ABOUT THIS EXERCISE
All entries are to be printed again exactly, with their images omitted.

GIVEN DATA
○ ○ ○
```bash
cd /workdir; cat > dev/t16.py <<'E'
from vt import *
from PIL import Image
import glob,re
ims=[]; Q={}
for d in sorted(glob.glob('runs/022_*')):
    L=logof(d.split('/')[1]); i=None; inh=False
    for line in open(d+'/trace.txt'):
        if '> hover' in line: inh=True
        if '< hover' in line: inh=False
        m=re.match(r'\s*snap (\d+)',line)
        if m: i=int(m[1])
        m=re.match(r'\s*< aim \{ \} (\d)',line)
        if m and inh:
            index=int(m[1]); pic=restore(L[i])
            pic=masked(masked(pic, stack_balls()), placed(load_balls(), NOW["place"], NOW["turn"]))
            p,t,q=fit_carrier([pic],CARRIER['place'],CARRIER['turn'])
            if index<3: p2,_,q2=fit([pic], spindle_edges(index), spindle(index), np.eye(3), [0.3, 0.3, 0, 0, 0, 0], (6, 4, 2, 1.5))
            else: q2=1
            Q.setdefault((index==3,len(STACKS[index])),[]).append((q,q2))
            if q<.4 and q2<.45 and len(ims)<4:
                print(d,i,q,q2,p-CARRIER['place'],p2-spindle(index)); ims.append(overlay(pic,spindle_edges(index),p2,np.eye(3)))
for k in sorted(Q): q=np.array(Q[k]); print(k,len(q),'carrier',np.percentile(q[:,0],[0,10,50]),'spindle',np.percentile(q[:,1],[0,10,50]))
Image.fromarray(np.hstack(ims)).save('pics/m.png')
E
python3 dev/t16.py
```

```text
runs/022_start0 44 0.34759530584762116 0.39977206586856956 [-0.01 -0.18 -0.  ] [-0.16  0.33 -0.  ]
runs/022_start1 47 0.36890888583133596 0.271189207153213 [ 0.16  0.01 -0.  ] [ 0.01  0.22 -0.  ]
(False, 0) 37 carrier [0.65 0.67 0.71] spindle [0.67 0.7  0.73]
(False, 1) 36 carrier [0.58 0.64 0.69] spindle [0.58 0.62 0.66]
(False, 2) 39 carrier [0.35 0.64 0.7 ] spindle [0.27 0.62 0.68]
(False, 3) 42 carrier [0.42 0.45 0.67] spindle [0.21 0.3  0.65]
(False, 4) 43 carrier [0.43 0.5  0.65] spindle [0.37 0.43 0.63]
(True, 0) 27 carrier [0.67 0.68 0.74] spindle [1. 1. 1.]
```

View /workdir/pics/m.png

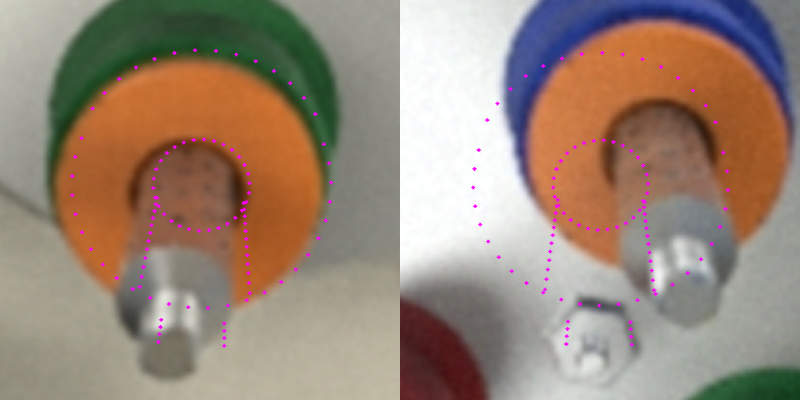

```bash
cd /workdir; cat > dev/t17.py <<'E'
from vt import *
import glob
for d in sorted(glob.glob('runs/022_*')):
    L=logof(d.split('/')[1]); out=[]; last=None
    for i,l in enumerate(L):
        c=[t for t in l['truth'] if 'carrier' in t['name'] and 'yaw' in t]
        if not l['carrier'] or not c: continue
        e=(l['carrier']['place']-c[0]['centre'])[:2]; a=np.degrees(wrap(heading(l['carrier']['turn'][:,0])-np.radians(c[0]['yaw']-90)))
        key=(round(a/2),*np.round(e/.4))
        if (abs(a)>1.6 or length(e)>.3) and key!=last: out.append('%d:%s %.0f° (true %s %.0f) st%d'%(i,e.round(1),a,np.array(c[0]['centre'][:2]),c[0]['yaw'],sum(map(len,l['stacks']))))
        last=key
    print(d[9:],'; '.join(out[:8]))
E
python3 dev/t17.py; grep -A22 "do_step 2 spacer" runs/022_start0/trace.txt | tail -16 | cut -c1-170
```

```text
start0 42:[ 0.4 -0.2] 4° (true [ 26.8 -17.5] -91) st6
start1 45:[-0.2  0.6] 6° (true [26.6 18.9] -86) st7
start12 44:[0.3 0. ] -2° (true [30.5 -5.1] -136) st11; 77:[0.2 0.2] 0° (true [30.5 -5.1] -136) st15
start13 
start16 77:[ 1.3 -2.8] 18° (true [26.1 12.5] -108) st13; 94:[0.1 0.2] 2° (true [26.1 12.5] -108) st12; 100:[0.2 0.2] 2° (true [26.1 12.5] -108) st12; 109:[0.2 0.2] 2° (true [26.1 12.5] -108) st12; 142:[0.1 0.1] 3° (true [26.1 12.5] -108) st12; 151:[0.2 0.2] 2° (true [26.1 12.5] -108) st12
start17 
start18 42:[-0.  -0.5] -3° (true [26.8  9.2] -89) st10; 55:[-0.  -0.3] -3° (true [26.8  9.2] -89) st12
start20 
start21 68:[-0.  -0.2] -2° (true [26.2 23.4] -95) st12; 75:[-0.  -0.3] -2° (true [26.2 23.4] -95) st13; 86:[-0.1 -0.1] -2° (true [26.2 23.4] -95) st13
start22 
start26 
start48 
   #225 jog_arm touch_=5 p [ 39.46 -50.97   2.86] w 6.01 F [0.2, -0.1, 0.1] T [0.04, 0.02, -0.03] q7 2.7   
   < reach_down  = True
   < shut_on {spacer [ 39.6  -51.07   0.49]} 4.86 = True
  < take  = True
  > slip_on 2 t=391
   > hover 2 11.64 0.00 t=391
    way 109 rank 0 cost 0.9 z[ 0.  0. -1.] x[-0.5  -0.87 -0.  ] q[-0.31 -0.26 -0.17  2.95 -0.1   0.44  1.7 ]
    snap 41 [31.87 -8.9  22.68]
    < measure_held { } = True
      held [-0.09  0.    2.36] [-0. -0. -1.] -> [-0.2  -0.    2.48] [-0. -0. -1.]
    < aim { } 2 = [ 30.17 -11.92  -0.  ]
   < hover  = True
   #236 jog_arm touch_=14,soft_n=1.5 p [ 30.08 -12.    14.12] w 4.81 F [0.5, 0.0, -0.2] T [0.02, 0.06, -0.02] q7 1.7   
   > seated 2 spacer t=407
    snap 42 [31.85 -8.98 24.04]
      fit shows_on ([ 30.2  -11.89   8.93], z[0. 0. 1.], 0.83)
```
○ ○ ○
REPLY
```bash
cd /workdir; cat > dev/t16.py <<'E'
from vt import *
from PIL import Image
import glob,re
ims=[]; Q={}
for d in sorted(glob.glob('runs/022_*')):
    L=logof(d.split('/')[1]); i=None; inh=False
    for line in open(d+'/trace.txt'):
        if '> hover' in line: inh=True
        if '< hover' in line: inh=False
        m=re.match(r'\s*snap (\d+)',line)
        if m: i=int(m[1])
        m=re.match(r'\s*< aim \{ \} (\d)',line)
        if m and inh:
            index=int(m[1]); pic=restore(L[i])
            pic=masked(masked(pic, stack_balls()), placed(load_balls(), NOW["place"], NOW["turn"]))
            p,t,q=fit_carrier([pic],CARRIER['place'],CARRIER['turn'])
            if index<3: p2,_,q2=fit([pic], spindle_edges(index), spindle(index), np.eye(3), [0.3, 0.3, 0, 0, 0, 0], (6, 4, 2, 1.5))
            else: q2=1
            Q.setdefault((index==3,len(STACKS[index])),[]).append((q,q2))
            if q<.4 and q2<.45 and len(ims)<4:
                print(d,i,q,q2,p-CARRIER['place'],p2-spindle(index)); ims.append(overlay(pic,spindle_edges(index),p2,np.eye(3)))
for k in sorted(Q): q=np.array(Q[k]); print(k,len(q),'carrier',np.percentile(q[:,0],[0,10,50]),'spindle',np.percentile(q[:,1],[0,10,50]))
Image.fromarray(np.hstack(ims)).save('pics/m.png')
E
python3 dev/t16.py
```

```text
runs/022_start0 44 0.34759530584762116 0.39977206586856956 [-0.01 -0.18 -0.  ] [-0.16  0.33 -0.  ]
runs/022_start1 47 0.36890888583133596 0.271189207153213 [ 0.16  0.01 -0.  ] [ 0.01  0.22 -0.  ]
(False, 0) 37 carrier [0.65 0.67 0.71] spindle [0.67 0.7  0.73]
(False, 1) 36 carrier [0.58 0.64 0.69] spindle [0.58 0.62 0.66]
(False, 2) 39 carrier [0.35 0.64 0.7 ] spindle [0.27 0.62 0.68]
(False, 3) 42 carrier [0.42 0.45 0.67] spindle [0.21 0.3  0.65]
(False, 4) 43 carrier [0.43 0.5  0.65] spindle [0.37 0.43 0.63]
(True, 0) 27 carrier [0.67 0.68 0.74] spindle [1. 1. 1.]
```

View /workdir/pics/m.png


```bash
cd /workdir; cat > dev/t17.py <<'E'
from vt import *
import glob
for d in sorted(glob.glob('runs/022_*')):
    L=logof(d.split('/')[1]); out=[]; last=None
    for i,l in enumerate(L):
        c=[t for t in l['truth'] if 'carrier' in t['name'] and 'yaw' in t]
        if not l['carrier'] or not c: continue
        e=(l['carrier']['place']-c[0]['centre'])[:2]; a=np.degrees(wrap(heading(l['carrier']['turn'][:,0])-np.radians(c[0]['yaw']-90)))
        key=(round(a/2),*np.round(e/.4))
        if (abs(a)>1.6 or length(e)>.3) and key!=last: out.append('%d:%s %.0f° (true %s %.0f) st%d'%(i,e.round(1),a,np.array(c[0]['centre'][:2]),c[0]['yaw'],sum(map(len,l['stacks']))))
        last=key
    print(d[9:],'; '.join(out[:8]))
E
python3 dev/t17.py; grep -A22 "do_step 2 spacer" runs/022_start0/trace.txt | tail -16 | cut -c1-170
```

```text
start0 42:[ 0.4 -0.2] 4° (true [ 26.8 -17.5] -91) st6
start1 45:[-0.2  0.6] 6° (true [26.6 18.9] -86) st7
start12 44:[0.3 0. ] -2° (true [30.5 -5.1] -136) st11; 77:[0.2 0.2] 0° (true [30.5 -5.1] -136) st15
start13 
start16 77:[ 1.3 -2.8] 18° (true [26.1 12.5] -108) st13; 94:[0.1 0.2] 2° (true [26.1 12.5] -108) st12; 100:[0.2 0.2] 2° (true [26.1 12.5] -108) st12; 109:[0.2 0.2] 2° (true [26.1 12.5] -108) st12; 142:[0.1 0.1] 3° (true [26.1 12.5] -108) st12; 151:[0.2 0.2] 2° (true [26.1 12.5] -108) st12
start17 
start18 42:[-0.  -0.5] -3° (true [26.8  9.2] -89) st10; 55:[-0.  -0.3] -3° (true [26.8  9.2] -89) st12
start20 
start21 68:[-0.  -0.2] -2° (true [26.2 23.4] -95) st12; 75:[-0.  -0.3] -2° (true [26.2 23.4] -95) st13; 86:[-0.1 -0.1] -2° (true [26.2 23.4] -95) st13
start22 
start26 
start48 
   #225 jog_arm touch_=5 p [ 39.46 -50.97   2.86] w 6.01 F [0.2, -0.1, 0.1] T [0.04, 0.02, -0.03] q7 2.7   
   < reach_down  = True
   < shut_on {spacer [ 39.6  -51.07   0.49]} 4.86 = True
  < take  = True
  > slip_on 2 t=391
   > hover 2 11.64 0.00 t=391
    way 109 rank 0 cost 0.9 z[ 0.  0. -1.] x[-0.5  -0.87 -0.  ] q[-0.31 -0.26 -0.17  2.95 -0.1   0.44  1.7 ]
    snap 41 [31.87 -8.9  22.68]
    < measure_held { } = True
      held [-0.09  0.    2.36] [-0. -0. -1.] -> [-0.2  -0.    2.48] [-0. -0. -1.]
    < aim { } 2 = [ 30.17 -11.92  -0.  ]
   < hover  = True
   #236 jog_arm touch_=14,soft_n=1.5 p [ 30.08 -12.    14.12] w 4.81 F [0.5, 0.0, -0.2] T [0.02, 0.06, -0.02] q7 1.7   
   > seated 2 spacer t=407
    snap 42 [31.85 -8.98 24.04]
      fit shows_on ([ 30.2  -11.89   8.93], z[0. 0. 1.], 0.83)
```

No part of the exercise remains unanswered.